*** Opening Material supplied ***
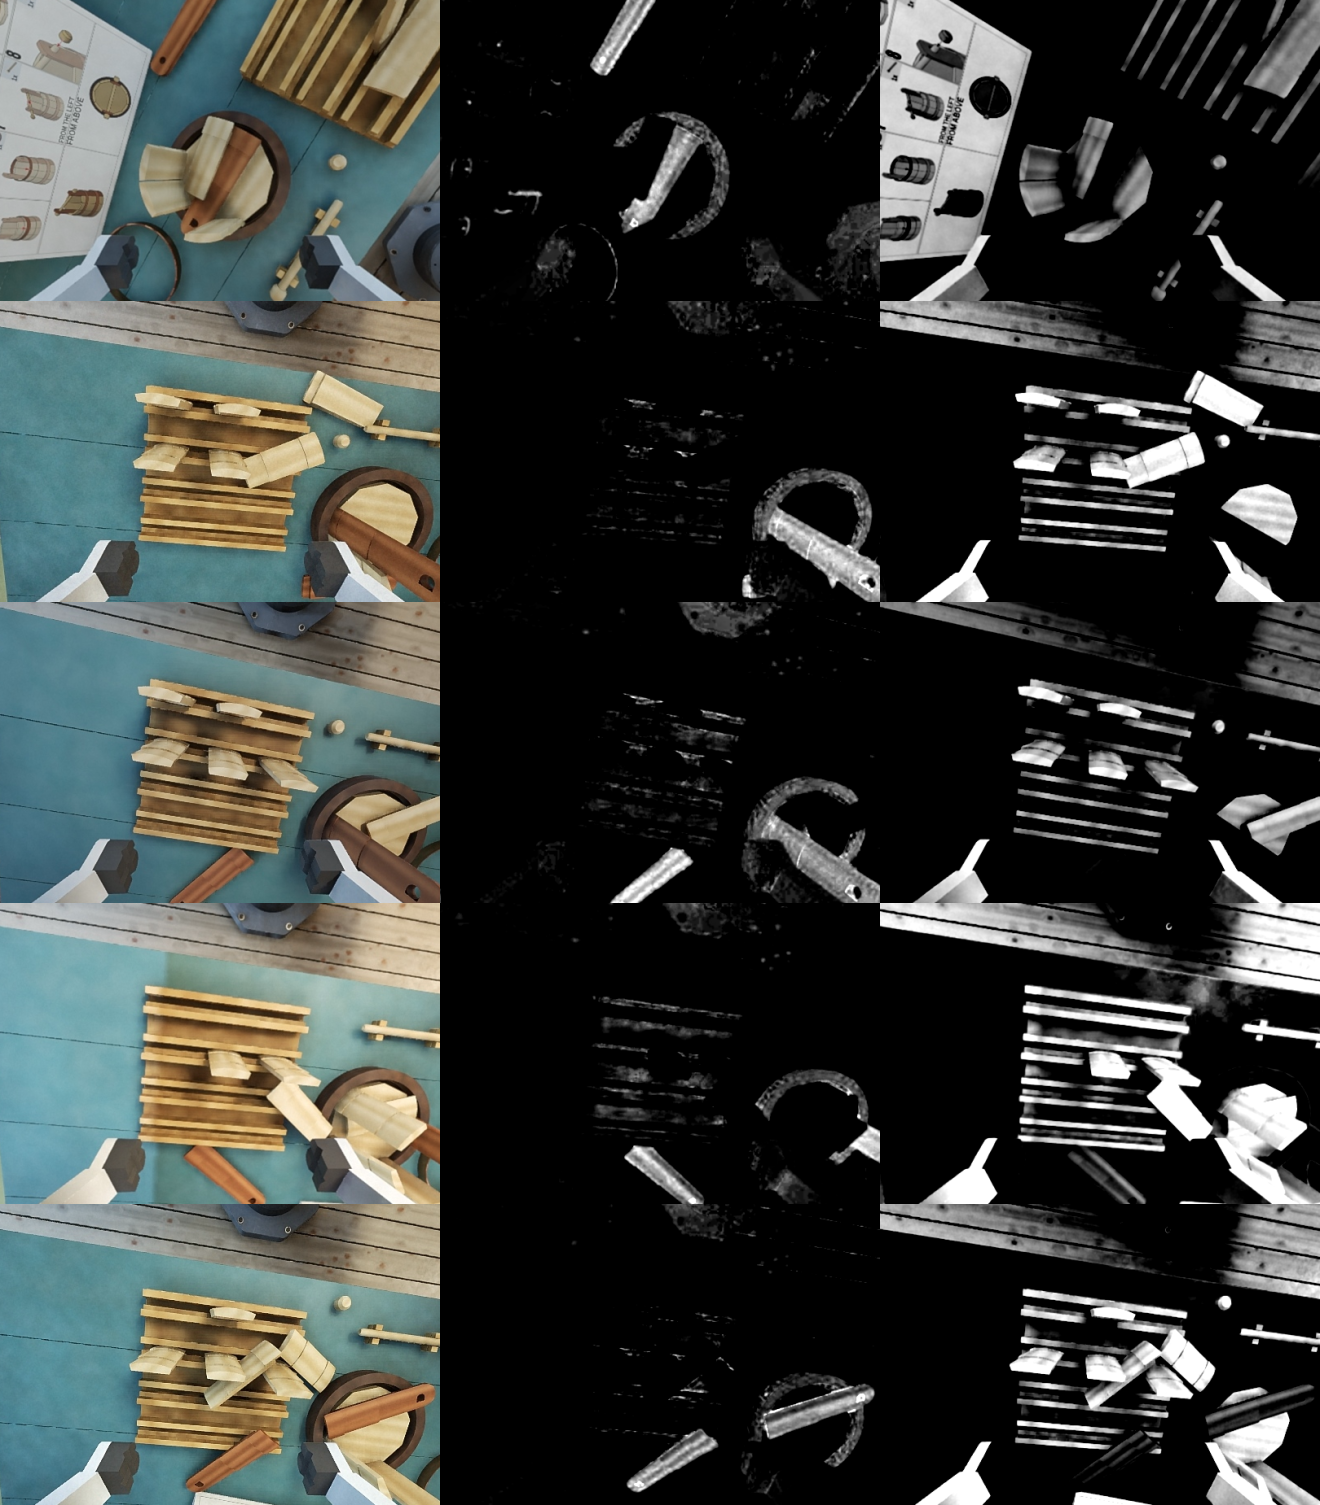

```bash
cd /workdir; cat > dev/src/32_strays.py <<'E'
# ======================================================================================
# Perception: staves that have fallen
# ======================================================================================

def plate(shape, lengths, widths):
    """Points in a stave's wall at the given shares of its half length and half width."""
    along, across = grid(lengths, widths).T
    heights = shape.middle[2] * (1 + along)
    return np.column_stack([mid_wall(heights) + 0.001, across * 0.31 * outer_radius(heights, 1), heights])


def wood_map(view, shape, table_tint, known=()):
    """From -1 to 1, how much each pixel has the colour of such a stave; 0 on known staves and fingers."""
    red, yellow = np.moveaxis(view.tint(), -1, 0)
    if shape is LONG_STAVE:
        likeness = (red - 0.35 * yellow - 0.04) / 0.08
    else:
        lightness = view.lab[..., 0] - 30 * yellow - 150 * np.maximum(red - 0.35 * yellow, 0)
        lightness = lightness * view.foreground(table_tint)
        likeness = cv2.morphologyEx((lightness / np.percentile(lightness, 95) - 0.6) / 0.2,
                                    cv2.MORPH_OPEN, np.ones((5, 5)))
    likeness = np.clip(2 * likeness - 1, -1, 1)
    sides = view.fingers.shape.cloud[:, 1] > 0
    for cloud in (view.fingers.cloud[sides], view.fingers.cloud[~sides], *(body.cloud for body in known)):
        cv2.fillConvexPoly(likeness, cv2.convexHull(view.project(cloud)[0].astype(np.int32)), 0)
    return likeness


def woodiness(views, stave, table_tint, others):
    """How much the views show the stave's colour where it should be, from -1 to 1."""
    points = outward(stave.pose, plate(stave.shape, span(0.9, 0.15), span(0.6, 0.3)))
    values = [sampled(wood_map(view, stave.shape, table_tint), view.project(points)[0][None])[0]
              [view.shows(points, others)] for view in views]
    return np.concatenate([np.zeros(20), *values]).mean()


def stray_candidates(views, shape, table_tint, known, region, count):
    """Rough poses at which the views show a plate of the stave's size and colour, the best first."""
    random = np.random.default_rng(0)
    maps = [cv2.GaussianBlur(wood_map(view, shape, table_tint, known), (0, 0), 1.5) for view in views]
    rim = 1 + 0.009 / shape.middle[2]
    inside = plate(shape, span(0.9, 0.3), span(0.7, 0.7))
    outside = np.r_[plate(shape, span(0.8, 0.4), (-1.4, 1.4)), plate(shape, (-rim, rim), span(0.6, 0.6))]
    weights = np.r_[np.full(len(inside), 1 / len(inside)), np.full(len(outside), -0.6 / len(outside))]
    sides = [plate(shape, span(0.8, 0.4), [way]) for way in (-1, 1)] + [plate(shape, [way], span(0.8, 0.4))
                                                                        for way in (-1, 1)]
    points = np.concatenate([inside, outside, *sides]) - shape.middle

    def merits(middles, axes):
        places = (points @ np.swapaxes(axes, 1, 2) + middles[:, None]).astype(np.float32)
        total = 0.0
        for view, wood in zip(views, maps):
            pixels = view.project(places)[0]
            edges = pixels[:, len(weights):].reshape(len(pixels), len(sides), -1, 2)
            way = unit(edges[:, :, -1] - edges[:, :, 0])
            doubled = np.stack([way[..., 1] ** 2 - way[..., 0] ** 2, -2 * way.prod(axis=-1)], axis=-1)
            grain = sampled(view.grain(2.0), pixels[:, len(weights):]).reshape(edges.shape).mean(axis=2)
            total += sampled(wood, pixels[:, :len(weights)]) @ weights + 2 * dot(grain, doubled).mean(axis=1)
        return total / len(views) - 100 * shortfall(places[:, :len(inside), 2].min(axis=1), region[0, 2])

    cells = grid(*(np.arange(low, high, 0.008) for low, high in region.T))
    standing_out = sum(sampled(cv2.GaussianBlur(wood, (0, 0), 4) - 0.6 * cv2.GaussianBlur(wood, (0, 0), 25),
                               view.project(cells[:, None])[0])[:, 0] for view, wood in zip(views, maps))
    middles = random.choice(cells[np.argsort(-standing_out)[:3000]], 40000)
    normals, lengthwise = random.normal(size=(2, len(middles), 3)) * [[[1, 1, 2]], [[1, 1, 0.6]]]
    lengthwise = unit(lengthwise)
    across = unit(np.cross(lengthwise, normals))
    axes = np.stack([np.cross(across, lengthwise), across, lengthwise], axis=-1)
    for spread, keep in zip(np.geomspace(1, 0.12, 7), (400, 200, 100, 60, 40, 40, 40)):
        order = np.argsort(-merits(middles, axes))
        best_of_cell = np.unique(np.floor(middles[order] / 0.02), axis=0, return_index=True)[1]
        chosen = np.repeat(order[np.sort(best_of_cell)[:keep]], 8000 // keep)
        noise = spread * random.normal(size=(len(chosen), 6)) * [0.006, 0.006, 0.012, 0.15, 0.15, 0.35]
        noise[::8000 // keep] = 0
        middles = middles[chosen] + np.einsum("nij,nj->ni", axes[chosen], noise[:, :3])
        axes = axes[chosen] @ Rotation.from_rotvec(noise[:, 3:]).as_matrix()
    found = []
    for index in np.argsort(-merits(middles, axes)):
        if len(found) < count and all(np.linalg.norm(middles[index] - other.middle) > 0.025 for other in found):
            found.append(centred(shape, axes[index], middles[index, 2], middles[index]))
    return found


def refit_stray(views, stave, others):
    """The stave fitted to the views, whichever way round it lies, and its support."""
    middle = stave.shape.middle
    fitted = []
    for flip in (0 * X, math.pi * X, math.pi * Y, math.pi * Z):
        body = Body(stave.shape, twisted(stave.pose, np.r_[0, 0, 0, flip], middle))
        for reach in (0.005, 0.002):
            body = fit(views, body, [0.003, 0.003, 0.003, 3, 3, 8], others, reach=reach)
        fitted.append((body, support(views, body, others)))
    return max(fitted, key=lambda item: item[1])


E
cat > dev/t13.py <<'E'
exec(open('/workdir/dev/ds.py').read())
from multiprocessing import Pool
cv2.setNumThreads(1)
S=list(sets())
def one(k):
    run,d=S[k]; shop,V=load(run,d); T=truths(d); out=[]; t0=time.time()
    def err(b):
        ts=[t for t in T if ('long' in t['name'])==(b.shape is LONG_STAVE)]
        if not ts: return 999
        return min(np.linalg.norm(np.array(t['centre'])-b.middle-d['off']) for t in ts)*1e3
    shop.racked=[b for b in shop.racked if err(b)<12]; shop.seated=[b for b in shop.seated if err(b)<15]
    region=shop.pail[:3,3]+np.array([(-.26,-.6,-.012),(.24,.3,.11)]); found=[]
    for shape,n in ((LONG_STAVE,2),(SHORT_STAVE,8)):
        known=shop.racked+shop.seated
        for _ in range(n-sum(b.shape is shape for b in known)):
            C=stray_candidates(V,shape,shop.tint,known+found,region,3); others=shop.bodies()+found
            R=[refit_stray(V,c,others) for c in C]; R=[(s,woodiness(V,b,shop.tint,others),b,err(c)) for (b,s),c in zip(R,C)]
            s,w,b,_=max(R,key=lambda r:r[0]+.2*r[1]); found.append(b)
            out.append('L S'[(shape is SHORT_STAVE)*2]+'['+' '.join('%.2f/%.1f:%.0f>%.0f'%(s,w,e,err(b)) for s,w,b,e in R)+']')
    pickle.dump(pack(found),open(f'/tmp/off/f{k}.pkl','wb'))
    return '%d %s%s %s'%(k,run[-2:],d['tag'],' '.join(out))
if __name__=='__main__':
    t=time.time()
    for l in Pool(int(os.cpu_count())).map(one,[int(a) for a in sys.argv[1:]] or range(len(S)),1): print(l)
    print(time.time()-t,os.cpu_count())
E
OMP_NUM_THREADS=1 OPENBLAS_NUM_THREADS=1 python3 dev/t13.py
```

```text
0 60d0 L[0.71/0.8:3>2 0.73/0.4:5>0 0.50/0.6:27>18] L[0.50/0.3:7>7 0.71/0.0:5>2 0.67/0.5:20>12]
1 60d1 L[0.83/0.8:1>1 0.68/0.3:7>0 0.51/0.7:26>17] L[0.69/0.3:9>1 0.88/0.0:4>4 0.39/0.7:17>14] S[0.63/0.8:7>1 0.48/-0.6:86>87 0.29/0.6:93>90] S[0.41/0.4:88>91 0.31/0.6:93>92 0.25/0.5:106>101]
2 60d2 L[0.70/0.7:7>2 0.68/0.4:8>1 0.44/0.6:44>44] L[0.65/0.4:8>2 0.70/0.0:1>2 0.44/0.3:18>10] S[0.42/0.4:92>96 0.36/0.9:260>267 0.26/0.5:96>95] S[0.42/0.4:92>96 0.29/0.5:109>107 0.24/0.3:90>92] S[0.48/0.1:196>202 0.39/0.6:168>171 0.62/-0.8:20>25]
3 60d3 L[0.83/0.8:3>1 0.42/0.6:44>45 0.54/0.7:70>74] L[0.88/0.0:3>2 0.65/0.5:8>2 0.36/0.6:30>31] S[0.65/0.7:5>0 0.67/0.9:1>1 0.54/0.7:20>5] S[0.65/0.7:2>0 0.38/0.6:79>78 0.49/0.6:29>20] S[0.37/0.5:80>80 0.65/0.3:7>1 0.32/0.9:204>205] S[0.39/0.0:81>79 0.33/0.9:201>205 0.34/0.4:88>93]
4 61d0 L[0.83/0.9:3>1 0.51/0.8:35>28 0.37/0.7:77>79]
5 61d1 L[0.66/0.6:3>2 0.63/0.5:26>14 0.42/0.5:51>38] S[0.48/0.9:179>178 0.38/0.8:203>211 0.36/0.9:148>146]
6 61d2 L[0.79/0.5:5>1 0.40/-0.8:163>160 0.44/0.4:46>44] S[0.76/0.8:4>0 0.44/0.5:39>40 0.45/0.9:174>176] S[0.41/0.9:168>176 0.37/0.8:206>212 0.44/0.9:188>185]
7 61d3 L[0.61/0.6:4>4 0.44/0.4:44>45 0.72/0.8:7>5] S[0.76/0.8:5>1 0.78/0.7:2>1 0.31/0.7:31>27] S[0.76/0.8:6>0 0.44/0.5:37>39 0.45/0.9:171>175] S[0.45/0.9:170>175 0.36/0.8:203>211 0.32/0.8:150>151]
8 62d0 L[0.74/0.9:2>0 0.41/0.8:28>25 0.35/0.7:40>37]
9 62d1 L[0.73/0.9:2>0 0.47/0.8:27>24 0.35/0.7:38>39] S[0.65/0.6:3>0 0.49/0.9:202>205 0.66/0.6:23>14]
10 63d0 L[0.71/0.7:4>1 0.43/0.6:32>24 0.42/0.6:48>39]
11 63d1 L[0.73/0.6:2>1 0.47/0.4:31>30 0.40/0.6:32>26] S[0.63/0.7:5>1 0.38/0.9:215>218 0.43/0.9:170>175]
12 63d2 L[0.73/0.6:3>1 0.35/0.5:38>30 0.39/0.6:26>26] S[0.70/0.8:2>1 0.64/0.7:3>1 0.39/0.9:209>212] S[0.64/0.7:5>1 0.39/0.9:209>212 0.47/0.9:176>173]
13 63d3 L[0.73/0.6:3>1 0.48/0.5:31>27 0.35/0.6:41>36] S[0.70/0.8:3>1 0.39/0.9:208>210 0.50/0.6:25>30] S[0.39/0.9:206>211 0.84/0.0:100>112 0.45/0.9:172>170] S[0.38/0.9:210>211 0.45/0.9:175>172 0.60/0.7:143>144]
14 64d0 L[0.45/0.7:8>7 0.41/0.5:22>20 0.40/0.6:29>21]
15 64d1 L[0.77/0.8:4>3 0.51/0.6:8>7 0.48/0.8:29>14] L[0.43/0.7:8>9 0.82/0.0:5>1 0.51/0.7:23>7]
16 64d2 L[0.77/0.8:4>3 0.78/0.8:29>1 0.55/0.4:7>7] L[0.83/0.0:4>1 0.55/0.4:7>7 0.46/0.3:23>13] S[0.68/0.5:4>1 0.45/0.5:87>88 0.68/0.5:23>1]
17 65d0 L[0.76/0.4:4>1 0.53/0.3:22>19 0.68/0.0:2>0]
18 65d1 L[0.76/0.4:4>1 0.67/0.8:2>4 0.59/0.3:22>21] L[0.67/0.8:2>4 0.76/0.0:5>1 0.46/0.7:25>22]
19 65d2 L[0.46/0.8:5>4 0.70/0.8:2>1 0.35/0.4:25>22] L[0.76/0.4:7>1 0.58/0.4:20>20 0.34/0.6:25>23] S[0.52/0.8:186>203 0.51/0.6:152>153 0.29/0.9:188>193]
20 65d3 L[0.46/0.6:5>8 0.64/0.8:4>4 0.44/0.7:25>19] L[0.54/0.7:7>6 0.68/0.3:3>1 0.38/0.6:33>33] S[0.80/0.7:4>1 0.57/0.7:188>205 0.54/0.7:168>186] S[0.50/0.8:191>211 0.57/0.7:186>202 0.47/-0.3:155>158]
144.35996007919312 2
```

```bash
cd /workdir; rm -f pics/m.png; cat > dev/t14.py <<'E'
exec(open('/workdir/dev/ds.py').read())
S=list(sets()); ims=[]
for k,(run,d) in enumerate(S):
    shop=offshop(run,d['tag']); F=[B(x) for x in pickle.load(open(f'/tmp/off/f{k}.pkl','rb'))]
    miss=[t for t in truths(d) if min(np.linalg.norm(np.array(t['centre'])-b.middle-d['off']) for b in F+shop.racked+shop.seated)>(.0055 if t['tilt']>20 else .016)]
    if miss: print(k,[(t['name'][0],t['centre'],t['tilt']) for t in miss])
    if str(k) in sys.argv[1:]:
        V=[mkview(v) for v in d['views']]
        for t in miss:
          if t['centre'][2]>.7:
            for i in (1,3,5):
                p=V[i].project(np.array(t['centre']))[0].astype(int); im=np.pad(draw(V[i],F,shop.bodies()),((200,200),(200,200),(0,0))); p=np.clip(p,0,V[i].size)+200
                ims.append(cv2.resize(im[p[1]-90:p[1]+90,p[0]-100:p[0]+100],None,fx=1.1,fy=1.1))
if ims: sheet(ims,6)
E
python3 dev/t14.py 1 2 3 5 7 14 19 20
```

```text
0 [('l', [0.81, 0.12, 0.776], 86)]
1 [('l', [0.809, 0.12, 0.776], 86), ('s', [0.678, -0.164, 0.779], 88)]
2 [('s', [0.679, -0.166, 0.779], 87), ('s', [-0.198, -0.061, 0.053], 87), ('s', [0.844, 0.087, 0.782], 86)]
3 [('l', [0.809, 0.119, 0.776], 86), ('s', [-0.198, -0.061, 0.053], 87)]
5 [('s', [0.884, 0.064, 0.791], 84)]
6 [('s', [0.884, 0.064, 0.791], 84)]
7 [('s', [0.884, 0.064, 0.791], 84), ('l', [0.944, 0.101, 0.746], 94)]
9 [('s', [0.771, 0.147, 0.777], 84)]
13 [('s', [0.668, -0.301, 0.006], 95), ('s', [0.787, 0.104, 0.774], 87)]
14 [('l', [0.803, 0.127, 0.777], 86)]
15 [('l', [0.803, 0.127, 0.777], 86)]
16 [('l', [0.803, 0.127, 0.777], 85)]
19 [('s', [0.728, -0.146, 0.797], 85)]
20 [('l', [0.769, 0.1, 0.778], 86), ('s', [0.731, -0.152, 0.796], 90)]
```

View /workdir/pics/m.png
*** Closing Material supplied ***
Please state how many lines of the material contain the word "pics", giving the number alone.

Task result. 2